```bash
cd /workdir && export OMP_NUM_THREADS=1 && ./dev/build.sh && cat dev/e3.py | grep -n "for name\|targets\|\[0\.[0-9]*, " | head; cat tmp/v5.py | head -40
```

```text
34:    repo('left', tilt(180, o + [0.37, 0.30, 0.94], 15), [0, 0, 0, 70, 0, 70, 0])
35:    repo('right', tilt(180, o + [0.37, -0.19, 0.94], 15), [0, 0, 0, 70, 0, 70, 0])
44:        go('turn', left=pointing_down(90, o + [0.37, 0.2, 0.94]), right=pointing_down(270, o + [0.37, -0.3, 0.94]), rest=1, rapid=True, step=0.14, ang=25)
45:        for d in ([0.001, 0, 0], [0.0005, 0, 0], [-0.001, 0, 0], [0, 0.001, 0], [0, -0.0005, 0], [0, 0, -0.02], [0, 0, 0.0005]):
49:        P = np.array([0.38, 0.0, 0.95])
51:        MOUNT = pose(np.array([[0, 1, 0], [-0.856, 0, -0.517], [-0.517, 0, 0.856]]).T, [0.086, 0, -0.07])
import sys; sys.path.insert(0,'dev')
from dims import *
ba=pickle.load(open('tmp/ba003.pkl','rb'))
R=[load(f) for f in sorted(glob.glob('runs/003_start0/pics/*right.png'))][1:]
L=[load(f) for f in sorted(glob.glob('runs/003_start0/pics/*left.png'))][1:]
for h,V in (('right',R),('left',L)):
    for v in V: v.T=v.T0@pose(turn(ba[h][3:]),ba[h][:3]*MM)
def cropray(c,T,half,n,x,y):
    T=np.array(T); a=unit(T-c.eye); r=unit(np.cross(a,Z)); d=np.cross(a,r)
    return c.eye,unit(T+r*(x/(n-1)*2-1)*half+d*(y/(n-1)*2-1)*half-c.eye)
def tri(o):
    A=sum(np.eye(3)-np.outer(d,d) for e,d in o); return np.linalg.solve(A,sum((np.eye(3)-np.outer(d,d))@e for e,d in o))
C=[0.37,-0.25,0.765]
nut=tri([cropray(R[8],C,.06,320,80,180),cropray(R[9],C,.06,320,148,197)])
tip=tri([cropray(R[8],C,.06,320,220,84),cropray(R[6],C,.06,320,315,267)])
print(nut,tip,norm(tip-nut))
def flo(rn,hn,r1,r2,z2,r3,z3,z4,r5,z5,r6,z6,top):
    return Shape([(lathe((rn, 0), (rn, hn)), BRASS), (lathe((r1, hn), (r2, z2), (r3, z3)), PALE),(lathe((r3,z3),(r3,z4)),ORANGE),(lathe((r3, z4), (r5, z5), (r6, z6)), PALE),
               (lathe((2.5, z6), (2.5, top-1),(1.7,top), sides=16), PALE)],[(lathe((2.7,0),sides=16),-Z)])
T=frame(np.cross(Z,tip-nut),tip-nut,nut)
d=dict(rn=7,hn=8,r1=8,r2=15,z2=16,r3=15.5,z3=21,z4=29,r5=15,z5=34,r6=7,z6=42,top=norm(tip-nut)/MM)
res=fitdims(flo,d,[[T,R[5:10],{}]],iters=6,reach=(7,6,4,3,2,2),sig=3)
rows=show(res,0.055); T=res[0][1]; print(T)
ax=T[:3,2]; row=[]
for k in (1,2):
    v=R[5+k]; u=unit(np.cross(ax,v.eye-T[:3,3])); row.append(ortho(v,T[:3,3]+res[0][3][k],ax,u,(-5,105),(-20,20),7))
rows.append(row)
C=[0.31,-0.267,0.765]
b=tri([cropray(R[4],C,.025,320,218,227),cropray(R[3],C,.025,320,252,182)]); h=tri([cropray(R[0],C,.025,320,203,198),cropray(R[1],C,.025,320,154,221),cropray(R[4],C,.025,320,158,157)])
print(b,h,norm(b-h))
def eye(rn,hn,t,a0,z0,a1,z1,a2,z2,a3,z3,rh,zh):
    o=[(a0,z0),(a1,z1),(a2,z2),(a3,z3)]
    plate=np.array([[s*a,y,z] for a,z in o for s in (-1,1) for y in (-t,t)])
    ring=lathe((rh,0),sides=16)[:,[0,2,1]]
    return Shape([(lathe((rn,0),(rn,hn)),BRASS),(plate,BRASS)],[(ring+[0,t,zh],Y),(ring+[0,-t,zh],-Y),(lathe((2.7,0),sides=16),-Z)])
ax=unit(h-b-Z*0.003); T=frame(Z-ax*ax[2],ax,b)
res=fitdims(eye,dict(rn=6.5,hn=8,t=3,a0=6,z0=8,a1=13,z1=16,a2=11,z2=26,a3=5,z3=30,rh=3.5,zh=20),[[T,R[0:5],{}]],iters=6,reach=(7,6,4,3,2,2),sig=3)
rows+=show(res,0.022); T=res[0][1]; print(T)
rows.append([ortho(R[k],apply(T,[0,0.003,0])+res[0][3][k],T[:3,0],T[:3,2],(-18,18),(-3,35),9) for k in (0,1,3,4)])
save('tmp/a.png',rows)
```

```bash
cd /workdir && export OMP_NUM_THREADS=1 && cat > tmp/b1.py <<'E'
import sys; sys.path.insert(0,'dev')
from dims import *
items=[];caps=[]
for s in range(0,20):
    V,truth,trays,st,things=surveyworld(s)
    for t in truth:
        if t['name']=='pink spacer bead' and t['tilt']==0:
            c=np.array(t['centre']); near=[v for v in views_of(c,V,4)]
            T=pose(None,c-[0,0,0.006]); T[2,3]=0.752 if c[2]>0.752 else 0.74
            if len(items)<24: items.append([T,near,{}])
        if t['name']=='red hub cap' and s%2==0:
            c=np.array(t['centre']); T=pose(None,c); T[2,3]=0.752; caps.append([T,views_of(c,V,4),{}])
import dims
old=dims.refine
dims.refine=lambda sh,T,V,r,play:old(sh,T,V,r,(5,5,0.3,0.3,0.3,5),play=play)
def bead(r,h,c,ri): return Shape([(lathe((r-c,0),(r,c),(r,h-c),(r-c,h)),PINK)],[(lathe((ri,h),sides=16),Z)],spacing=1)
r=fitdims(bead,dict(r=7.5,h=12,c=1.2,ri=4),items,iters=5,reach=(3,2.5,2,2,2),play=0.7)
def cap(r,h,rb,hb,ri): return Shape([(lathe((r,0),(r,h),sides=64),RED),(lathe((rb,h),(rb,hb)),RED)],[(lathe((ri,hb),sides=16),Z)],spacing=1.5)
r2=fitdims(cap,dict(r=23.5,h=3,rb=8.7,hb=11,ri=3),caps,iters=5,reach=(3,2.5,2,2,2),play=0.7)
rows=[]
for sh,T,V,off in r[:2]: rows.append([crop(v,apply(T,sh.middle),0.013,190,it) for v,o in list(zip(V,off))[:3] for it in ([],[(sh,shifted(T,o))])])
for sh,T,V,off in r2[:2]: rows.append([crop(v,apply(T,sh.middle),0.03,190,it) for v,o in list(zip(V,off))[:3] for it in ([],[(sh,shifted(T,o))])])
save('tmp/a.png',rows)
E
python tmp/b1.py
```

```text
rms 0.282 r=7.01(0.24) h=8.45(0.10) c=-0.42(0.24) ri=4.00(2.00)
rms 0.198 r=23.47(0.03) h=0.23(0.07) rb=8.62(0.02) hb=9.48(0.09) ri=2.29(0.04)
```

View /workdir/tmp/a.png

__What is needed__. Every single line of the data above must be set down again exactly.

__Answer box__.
```bash
cd /workdir && export OMP_NUM_THREADS=1 && ./dev/build.sh && cat dev/e3.py | grep -n "for name\|targets\|\[0\.[0-9]*, " | head; cat tmp/v5.py | head -40
```

```text
34:    repo('left', tilt(180, o + [0.37, 0.30, 0.94], 15), [0, 0, 0, 70, 0, 70, 0])
35:    repo('right', tilt(180, o + [0.37, -0.19, 0.94], 15), [0, 0, 0, 70, 0, 70, 0])
44:        go('turn', left=pointing_down(90, o + [0.37, 0.2, 0.94]), right=pointing_down(270, o + [0.37, -0.3, 0.94]), rest=1, rapid=True, step=0.14, ang=25)
45:        for d in ([0.001, 0, 0], [0.0005, 0, 0], [-0.001, 0, 0], [0, 0.001, 0], [0, -0.0005, 0], [0, 0, -0.02], [0, 0, 0.0005]):
49:        P = np.array([0.38, 0.0, 0.95])
51:        MOUNT = pose(np.array([[0, 1, 0], [-0.856, 0, -0.517], [-0.517, 0, 0.856]]).T, [0.086, 0, -0.07])
import sys; sys.path.insert(0,'dev')
from dims import *
ba=pickle.load(open('tmp/ba003.pkl','rb'))
R=[load(f) for f in sorted(glob.glob('runs/003_start0/pics/*right.png'))][1:]
L=[load(f) for f in sorted(glob.glob('runs/003_start0/pics/*left.png'))][1:]
for h,V in (('right',R),('left',L)):
    for v in V: v.T=v.T0@pose(turn(ba[h][3:]),ba[h][:3]*MM)
def cropray(c,T,half,n,x,y):
    T=np.array(T); a=unit(T-c.eye); r=unit(np.cross(a,Z)); d=np.cross(a,r)
    return c.eye,unit(T+r*(x/(n-1)*2-1)*half+d*(y/(n-1)*2-1)*half-c.eye)
def tri(o):
    A=sum(np.eye(3)-np.outer(d,d) for e,d in o); return np.linalg.solve(A,sum((np.eye(3)-np.outer(d,d))@e for e,d in o))
C=[0.37,-0.25,0.765]
nut=tri([cropray(R[8],C,.06,320,80,180),cropray(R[9],C,.06,320,148,197)])
tip=tri([cropray(R[8],C,.06,320,220,84),cropray(R[6],C,.06,320,315,267)])
print(nut,tip,norm(tip-nut))
def flo(rn,hn,r1,r2,z2,r3,z3,z4,r5,z5,r6,z6,top):
    return Shape([(lathe((rn, 0), (rn, hn)), BRASS), (lathe((r1, hn), (r2, z2), (r3, z3)), PALE),(lathe((r3,z3),(r3,z4)),ORANGE),(lathe((r3, z4), (r5, z5), (r6, z6)), PALE),
               (lathe((2.5, z6), (2.5, top-1),(1.7,top), sides=16), PALE)],[(lathe((2.7,0),sides=16),-Z)])
T=frame(np.cross(Z,tip-nut),tip-nut,nut)
d=dict(rn=7,hn=8,r1=8,r2=15,z2=16,r3=15.5,z3=21,z4=29,r5=15,z5=34,r6=7,z6=42,top=norm(tip-nut)/MM)
res=fitdims(flo,d,[[T,R[5:10],{}]],iters=6,reach=(7,6,4,3,2,2),sig=3)
rows=show(res,0.055); T=res[0][1]; print(T)
ax=T[:3,2]; row=[]
for k in (1,2):
    v=R[5+k]; u=unit(np.cross(ax,v.eye-T[:3,3])); row.append(ortho(v,T[:3,3]+res[0][3][k],ax,u,(-5,105),(-20,20),7))
rows.append(row)
C=[0.31,-0.267,0.765]
b=tri([cropray(R[4],C,.025,320,218,227),cropray(R[3],C,.025,320,252,182)]); h=tri([cropray(R[0],C,.025,320,203,198),cropray(R[1],C,.025,320,154,221),cropray(R[4],C,.025,320,158,157)])
print(b,h,norm(b-h))
def eye(rn,hn,t,a0,z0,a1,z1,a2,z2,a3,z3,rh,zh):
    o=[(a0,z0),(a1,z1),(a2,z2),(a3,z3)]
    plate=np.array([[s*a,y,z] for a,z in o for s in (-1,1) for y in (-t,t)])
    ring=lathe((rh,0),sides=16)[:,[0,2,1]]
    return Shape([(lathe((rn,0),(rn,hn)),BRASS),(plate,BRASS)],[(ring+[0,t,zh],Y),(ring+[0,-t,zh],-Y),(lathe((2.7,0),sides=16),-Z)])
ax=unit(h-b-Z*0.003); T=frame(Z-ax*ax[2],ax,b)
res=fitdims(eye,dict(rn=6.5,hn=8,t=3,a0=6,z0=8,a1=13,z1=16,a2=11,z2=26,a3=5,z3=30,rh=3.5,zh=20),[[T,R[0:5],{}]],iters=6,reach=(7,6,4,3,2,2),sig=3)
rows+=show(res,0.022); T=res[0][1]; print(T)
rows.append([ortho(R[k],apply(T,[0,0.003,0])+res[0][3][k],T[:3,0],T[:3,2],(-18,18),(-3,35),9) for k in (0,1,3,4)])
save('tmp/a.png',rows)
```

```bash
cd /workdir && export OMP_NUM_THREADS=1 && cat > tmp/b1.py <<'E'
import sys; sys.path.insert(0,'dev')
from dims import *
items=[];caps=[]
for s in range(0,20):
    V,truth,trays,st,things=surveyworld(s)
    for t in truth:
        if t['name']=='pink spacer bead' and t['tilt']==0:
            c=np.array(t['centre']); near=[v for v in views_of(c,V,4)]
            T=pose(None,c-[0,0,0.006]); T[2,3]=0.752 if c[2]>0.752 else 0.74
            if len(items)<24: items.append([T,near,{}])
        if t['name']=='red hub cap' and s%2==0:
            c=np.array(t['centre']); T=pose(None,c); T[2,3]=0.752; caps.append([T,views_of(c,V,4),{}])
import dims
old=dims.refine
dims.refine=lambda sh,T,V,r,play:old(sh,T,V,r,(5,5,0.3,0.3,0.3,5),play=play)
def bead(r,h,c,ri): return Shape([(lathe((r-c,0),(r,c),(r,h-c),(r-c,h)),PINK)],[(lathe((ri,h),sides=16),Z)],spacing=1)
r=fitdims(bead,dict(r=7.5,h=12,c=1.2,ri=4),items,iters=5,reach=(3,2.5,2,2,2),play=0.7)
def cap(r,h,rb,hb,ri): return Shape([(lathe((r,0),(r,h),sides=64),RED),(lathe((rb,h),(rb,hb)),RED)],[(lathe((ri,hb),sides=16),Z)],spacing=1.5)
r2=fitdims(cap,dict(r=23.5,h=3,rb=8.7,hb=11,ri=3),caps,iters=5,reach=(3,2.5,2,2,2),play=0.7)
rows=[]
for sh,T,V,off in r[:2]: rows.append([crop(v,apply(T,sh.middle),0.013,190,it) for v,o in list(zip(V,off))[:3] for it in ([],[(sh,shifted(T,o))])])
for sh,T,V,off in r2[:2]: rows.append([crop(v,apply(T,sh.middle),0.03,190,it) for v,o in list(zip(V,off))[:3] for it in ([],[(sh,shifted(T,o))])])
save('tmp/a.png',rows)
E
python tmp/b1.py
```

```text
rms 0.282 r=7.01(0.24) h=8.45(0.10) c=-0.42(0.24) ri=4.00(2.00)
rms 0.198 r=23.47(0.03) h=0.23(0.07) rb=8.62(0.02) hb=9.48(0.09) ri=2.29(0.04)
```

View /workdir/tmp/a.png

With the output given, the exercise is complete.